Treue.
Immer wieder und aufs Neue erweist man sich vielleicht die Treue,
wenn zwei Menschen weiter gehen und weiter zueinander stehen,
im alltäglichen Getriebe, bedingt wohl durch die starke Liebe.
Mancher setzt noch auf die Treue, wo der andere aufs Neue
längst von neuer Liebe spricht und vielleicht weiß er leider nicht,
dass die Treue längst zerbrach, die man ihm vorher gern versprach.
Von Treue hat der Mensch gesprochen, die Treue hat er längst gebrochen
und die Liebe ist gewichen. Wie ein Hund davon geschlichen
hat sich jener der nur kraucht, weil man ihn scheinbar nicht mehr braucht.
So erweist sich leider nur, mancher große Treueschwur,
als ein ziemlich leeres Wort, denn der ganze Sinn ist fort.
Wer will und kann die Treue halten, wenn manche nur die Lust gestalten,
sich selber, an bestimmten Plätzen als den Mittelpunkt zu schätzen,
aber leider, im Geschehen, manchen schlicht nur übersehen?
Ignorierend von sich drängend und sicher kaum zusammen hängend,
kann die Beziehung allgemein, nicht von viel Bedeutung sein.
Manchen hat man nur verstoßen, in den argen und den großen
kummervollen Lernprozess, unter Schmerzen und viel Stress.

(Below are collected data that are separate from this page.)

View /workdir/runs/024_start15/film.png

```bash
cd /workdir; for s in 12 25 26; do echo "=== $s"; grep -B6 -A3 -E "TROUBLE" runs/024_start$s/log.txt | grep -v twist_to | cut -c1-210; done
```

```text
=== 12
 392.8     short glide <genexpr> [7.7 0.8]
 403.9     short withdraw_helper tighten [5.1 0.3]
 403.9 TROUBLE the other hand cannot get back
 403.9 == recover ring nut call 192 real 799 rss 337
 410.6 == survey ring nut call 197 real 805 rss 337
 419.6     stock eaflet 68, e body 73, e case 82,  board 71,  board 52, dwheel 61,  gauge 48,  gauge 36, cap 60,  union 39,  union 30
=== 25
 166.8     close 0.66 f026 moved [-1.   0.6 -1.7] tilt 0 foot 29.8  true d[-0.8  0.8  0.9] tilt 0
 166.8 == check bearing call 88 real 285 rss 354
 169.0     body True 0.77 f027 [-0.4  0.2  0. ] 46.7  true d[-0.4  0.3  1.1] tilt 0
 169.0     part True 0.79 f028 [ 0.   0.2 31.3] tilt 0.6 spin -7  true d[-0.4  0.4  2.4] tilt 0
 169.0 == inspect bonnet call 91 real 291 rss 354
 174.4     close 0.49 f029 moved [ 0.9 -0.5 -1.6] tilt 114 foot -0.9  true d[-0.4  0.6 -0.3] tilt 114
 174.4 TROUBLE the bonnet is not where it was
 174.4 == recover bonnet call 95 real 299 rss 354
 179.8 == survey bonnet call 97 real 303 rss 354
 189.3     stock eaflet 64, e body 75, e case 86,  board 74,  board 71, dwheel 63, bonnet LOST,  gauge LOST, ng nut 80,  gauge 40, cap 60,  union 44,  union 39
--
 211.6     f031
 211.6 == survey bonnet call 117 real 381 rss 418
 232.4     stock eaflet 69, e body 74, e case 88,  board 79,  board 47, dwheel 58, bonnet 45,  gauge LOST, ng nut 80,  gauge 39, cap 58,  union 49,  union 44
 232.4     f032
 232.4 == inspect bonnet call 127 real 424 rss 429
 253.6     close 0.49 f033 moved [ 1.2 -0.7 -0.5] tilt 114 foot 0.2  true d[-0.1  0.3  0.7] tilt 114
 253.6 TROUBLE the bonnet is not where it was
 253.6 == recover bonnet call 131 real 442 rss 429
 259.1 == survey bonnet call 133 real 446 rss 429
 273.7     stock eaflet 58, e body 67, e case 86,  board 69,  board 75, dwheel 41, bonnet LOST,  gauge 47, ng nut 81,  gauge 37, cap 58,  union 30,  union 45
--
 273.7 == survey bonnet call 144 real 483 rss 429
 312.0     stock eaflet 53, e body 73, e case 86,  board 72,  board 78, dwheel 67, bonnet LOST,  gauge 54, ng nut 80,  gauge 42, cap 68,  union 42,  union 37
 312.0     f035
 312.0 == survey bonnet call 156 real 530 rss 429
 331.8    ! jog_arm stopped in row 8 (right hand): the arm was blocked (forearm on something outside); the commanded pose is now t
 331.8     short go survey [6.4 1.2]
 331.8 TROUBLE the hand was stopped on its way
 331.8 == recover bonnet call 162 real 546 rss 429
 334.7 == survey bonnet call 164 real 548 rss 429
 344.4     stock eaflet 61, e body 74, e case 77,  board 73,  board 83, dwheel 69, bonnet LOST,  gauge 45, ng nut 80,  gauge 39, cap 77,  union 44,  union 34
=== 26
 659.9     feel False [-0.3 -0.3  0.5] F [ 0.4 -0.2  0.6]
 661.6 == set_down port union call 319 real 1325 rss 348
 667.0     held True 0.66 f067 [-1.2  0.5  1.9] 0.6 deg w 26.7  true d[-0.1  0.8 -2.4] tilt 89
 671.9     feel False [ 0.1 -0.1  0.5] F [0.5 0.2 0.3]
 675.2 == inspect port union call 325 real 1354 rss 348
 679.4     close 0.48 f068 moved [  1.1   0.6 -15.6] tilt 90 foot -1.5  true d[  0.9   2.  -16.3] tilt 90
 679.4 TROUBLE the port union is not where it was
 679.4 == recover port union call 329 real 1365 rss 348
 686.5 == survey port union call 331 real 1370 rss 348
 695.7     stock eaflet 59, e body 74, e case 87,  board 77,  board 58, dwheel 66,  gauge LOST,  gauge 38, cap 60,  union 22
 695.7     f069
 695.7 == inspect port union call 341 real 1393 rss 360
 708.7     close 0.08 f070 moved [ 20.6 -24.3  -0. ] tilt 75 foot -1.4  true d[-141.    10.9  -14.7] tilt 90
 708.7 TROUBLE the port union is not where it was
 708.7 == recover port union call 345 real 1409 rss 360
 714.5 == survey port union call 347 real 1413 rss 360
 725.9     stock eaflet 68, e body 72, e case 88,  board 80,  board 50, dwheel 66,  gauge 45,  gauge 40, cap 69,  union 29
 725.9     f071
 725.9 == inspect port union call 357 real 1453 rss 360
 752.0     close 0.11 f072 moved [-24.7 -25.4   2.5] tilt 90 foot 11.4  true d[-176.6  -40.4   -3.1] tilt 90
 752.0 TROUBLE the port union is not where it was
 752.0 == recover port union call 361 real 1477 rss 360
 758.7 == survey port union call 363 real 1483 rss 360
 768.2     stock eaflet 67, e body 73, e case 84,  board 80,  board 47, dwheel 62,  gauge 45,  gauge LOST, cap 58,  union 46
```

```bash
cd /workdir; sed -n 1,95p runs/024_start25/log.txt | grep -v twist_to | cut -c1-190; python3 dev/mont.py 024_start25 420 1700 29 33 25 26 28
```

Schmerzlich muss ganz allgemein die peinliche Erfahrung sein,
im treue losen „Nichts“ beschert. Was ist das Wörtchen Treue wert,
wo man nicht weiß um was geht, wenn man nur auf sich selbst besteht,
ohne Rücksicht und Vernunft? Wer klagt in seiner Unterkunft,
nur verachtet und verstoßen, über seinen Schmerz den großen,
der ihm in der Seele brennt, wenn man ihm nicht die Wahrheit nennt?
Für alle Wahrheit stets gekämpft, wird sein Lebensmut gedämpft,
durch jene die ihn nur betrügen und über keinen Sinn verfügen.
Fehlt es den Menschen an Verstand? Mit dem Rücken zu der Wand
steht ein mancher hilflos da, den man völlig übersah
und niemals akzeptieren will. Darum schweigt derselbe still,
der groben Dummheit widerstehend und auf zu seinem Herren sehend,
den er, in seiner Wahrheit, ehrt. Es bleibt ihm jedes Recht verwehrt
durch die dümmsten Intriganten, die sich nicht dazu bekannten,
die volle Wahrheit im Geschehen jemals ehrlich einzusehen.
Treue, das erkennt er dort, ist nichts als nur ein leeres Wort.
Wenn auch durch Lügen überfahren, so wird er doch die Treue wahren,
zu seinem Herren, seinem Gott, widerstehend all dem Spott,
der aus dem losen Mundwerk quillt. Sein Verlangen wird gestillt,
nach Wahrheit und Gerechtigkeit, bei dem Gott der Ewigkeit,
nachdem er einmal, irgendwann, erlöst von denen leben kann,
die, keine Treue je verwenden und treue los auf Erden enden.